BIO EXPRESS DEGRADABLE. Oleg Blokhine.

Oleg Blokhine est né à Kiev d'un père russe et d'une mère ukrainienne, championne d'athlétisme, le 5 novembre 1952. C'est au Dynamo, le club phare de la ville, qu'il fait ses premiers pas de footballeur à l'âge de 12 ans. Un chapitre qui reste ouvert sur une vingtaine d'années de bons et loyaux services (jusqu'en 1987) pour l'équipe au maillot frappé du D comme Déconne. Deux décennies à répondre aux blagues à répétition de ses coéquipiers. « - Salut Charly ! - Non, moi c'est Oleg ça va très bien merci. T'es con ou quoi ? ». L'humour de l'Est qu'il traîne comme un boulet mais que l'attaquant du Dynamo de Kiev reprend comme un ballon: de volée dans les filets. Parce que le plus important pour Oleg est de marquer des buts pour son club. 211 au total durant sa carrière à Kiev. Un véritable arsenal.

Après ses années de formation (de 1962 à 69) au sein de l'équipe ukrainienne où il gravit patiemment les échelons, Oleg Blokhine devient un titulaire indiscutable à son poste dans l'attaque du Dynamo au début des 70's. Pour preuve, lors de sa première saison complète, Blokhine termine meilleur du championnat (1972) avec 14 buts au compteur. Une distinction personnelle qu'il aligne à quatre autres reprises dans la foulée (1973, 1974, 1975 et 1977) au rythme régulier de 17 à 20 buts par saison. Blokhine reçoit des lauriers. D'ailleurs c'est la coutume à Kiev de lui donner des fleurs. A chaque match au stade Central du Dynamo, une vieille Ukrainienne en châle lui remet un bouquet avant la rencontre. Toujours pour sa pomme. Oleg en rougit. Comme la couleur du maillot de l'équipe nationale qui lui ouvre ses portes dès 1972. L'année des J.O de Münich. Il plante 6 buts et chope une médaille de bronze. Belote et re- quatre ans plus tard à Montréal en 1976. Nouvelle médaille en chocolat. De bronze en fait. Oleg Blokhine n' a que 20 ans et commence une carrière sur les chapeaux de russes ! Qui tient le rythme sur la durée. Oleg collectione les titres de champions avec son Dynamo Kiev. Huit titres étalés sur quinze ans (1971, 74, 75, 77, 80, 81, 85 et 86). Une belle brochette garnie de coupes nationales aussi (1974, 78, 82, 85 et 87). Sur le plan européen, le Dynamo n'est pas en reste non plus et remporte la coupe des coupes 1975 devant Ferencvaros (3-0) à Bâle. Une correction comme celle infligée quelques mois plus tard en super-coupe d'Europe face au Bayern de Münich (1-0, 2-0). Plus que le score, le jeu pratiqué par les joueurs de Valeri Lobanovski a du style. Moderne, inspiré. A la manière du grand Ajax. Fan de Cruyff, Blokhine brille au Dynamo et obtient naturellement le ballon d'or 1975. La distinction ultime pour tout footballeur qui s'ajoute aux mérites des honneurs nationaux – élu joueur de l'année en URSS à trois reprises en 1973, 74 et 75. Là ça commence à faire un paquet de médailles au cou de l'international qui ne connaît pas trop l'apothéose avec l'équipe d'URSS. Deux coupes du Monde discrètes à son actif en 1982 et 86. L'année où le Dynamo Kiev torpille l'Atletico Madrid à Lyon en finale de la coupe des coupes. Une vraie leçon de football direct.

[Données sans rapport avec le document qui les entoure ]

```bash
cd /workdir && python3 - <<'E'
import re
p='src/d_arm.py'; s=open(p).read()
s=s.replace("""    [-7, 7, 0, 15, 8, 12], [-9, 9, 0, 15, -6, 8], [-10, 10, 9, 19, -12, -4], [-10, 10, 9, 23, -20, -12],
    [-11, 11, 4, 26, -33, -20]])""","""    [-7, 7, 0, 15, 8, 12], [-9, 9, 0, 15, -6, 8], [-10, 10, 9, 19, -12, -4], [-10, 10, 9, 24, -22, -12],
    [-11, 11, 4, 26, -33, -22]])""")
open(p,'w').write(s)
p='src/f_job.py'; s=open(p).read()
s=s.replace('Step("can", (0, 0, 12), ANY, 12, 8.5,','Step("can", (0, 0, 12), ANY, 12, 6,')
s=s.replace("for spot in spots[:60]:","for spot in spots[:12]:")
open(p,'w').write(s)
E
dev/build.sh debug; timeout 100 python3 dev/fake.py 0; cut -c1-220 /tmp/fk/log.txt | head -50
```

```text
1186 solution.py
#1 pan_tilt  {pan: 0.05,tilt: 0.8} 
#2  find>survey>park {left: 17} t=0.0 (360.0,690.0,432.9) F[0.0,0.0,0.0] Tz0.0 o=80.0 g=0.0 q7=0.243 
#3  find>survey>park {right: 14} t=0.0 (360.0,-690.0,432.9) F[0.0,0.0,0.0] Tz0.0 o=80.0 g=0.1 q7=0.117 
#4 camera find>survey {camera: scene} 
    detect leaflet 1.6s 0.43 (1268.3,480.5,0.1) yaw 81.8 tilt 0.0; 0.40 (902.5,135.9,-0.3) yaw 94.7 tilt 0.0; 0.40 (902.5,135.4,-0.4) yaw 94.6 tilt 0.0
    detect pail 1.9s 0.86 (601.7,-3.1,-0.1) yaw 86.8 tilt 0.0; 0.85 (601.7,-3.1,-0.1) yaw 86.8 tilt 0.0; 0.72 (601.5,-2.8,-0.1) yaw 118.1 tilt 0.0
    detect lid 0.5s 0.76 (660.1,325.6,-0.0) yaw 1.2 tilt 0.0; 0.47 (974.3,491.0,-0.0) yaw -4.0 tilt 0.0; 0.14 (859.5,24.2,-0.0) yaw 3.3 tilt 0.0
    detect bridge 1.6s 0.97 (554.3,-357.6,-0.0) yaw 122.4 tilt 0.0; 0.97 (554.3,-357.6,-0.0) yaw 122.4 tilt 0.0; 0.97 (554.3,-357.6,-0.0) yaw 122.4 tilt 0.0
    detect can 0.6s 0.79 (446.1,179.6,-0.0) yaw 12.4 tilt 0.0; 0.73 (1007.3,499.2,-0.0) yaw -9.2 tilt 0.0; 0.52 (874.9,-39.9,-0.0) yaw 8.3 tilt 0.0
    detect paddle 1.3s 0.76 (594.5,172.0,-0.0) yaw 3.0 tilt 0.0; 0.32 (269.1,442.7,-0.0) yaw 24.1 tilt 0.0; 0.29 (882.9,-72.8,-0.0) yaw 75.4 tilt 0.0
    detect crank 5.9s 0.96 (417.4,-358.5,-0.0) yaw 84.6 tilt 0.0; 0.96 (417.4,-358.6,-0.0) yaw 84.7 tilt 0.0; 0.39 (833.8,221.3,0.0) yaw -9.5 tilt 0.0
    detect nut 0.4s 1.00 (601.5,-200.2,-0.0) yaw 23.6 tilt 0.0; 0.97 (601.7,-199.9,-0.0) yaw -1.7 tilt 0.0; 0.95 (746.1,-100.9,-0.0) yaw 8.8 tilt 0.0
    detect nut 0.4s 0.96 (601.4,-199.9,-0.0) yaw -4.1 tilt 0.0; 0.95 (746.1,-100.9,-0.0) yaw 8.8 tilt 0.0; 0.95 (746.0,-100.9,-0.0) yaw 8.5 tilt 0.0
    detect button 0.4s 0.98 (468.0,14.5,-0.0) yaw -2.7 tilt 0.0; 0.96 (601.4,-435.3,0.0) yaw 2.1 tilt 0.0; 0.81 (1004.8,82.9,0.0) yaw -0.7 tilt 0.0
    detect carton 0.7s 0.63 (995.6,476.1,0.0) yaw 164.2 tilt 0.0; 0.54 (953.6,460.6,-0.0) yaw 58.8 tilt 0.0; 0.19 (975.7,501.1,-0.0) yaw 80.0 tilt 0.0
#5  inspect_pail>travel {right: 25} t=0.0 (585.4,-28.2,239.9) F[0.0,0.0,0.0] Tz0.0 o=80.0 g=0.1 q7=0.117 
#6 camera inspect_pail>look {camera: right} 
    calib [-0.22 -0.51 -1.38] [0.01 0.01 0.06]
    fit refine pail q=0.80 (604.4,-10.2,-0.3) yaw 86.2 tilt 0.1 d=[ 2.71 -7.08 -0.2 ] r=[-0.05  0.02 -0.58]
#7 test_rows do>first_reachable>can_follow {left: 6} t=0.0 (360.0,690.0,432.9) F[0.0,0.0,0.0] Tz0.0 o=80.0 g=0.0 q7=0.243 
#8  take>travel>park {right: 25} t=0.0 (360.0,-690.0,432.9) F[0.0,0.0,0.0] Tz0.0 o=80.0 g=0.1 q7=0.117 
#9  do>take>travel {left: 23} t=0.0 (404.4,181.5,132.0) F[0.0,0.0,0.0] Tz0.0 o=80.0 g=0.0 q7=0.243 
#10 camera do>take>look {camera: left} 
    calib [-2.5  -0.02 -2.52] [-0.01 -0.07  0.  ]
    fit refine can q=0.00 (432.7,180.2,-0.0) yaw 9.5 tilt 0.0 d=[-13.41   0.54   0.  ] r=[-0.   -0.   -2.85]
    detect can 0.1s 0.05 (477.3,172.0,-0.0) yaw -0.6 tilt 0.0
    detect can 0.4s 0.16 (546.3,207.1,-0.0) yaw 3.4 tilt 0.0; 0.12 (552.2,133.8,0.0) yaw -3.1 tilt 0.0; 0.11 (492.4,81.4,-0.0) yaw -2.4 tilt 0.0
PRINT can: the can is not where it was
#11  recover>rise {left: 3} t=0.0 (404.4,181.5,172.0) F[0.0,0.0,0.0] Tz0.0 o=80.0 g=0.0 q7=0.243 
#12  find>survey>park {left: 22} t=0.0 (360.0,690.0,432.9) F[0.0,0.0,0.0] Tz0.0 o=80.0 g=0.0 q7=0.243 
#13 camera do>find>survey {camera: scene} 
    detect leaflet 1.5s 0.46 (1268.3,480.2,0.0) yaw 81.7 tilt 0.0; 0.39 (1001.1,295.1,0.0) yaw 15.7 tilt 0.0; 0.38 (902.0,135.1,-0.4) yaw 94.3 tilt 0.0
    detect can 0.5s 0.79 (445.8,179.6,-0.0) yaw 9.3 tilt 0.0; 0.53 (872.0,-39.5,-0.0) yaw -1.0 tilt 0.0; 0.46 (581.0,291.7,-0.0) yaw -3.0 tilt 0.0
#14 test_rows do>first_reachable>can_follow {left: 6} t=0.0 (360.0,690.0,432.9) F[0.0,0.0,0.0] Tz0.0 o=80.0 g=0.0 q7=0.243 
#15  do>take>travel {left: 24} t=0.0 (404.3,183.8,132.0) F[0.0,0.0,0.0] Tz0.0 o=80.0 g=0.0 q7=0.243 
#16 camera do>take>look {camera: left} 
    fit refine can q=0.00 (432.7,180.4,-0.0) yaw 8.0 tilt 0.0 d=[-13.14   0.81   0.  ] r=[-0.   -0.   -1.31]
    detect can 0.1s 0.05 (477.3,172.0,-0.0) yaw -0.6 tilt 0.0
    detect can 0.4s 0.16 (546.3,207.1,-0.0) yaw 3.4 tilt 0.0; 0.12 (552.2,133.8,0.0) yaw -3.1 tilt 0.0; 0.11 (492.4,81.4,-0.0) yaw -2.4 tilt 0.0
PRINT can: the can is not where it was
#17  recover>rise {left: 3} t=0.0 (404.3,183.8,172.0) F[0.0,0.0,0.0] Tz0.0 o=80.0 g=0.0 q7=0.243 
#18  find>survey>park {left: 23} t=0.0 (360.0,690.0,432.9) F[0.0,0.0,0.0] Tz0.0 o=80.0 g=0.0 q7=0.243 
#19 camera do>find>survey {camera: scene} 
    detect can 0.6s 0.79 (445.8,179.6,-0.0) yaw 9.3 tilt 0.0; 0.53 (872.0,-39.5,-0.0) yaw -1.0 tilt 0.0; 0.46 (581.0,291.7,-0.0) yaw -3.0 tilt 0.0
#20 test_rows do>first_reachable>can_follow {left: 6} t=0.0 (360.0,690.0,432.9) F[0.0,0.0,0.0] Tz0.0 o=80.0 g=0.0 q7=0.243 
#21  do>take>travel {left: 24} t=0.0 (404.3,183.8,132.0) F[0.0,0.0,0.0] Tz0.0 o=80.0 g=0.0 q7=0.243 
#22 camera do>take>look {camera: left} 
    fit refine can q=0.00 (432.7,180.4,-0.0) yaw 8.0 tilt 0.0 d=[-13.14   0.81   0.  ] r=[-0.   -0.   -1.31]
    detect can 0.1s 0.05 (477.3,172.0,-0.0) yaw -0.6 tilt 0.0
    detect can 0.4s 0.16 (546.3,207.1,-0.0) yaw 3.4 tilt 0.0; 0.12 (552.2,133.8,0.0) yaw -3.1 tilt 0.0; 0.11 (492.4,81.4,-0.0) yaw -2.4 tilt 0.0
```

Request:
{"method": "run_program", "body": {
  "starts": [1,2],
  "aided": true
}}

1986 c'est aussi les débuts de la Perestroïka. Gorbi tout ça. L'URSS ouvre ses frontières. Oleg Blokhine, vieillissant, anticipe sa fin de carrière pour gagner un peu de pognon. Pas trop tôt. Après 25 ans de fidélité au Dynamo Kiev, il quitte sa ville et son pays pour l'Autriche en 1988 et signe au SK Vorwärts Steyr pour une saison. A 36 ans, il marque encore quelques buts (9) avant son exil doré à Chypre (1989-90) où il termine sa carrière professionnelle à Aris Limassol sur un parcours exemplaire: Recordman des sélections en équipe d'URSS (112) et 42 buts inscrits, et près de 500 matches officiels joués menés tambours battants (495). Un peu comme Oleg Blokhine. Un mec vraiment à fond.

Le Dynamo de Kiev. Une équipe qui a de l'allure.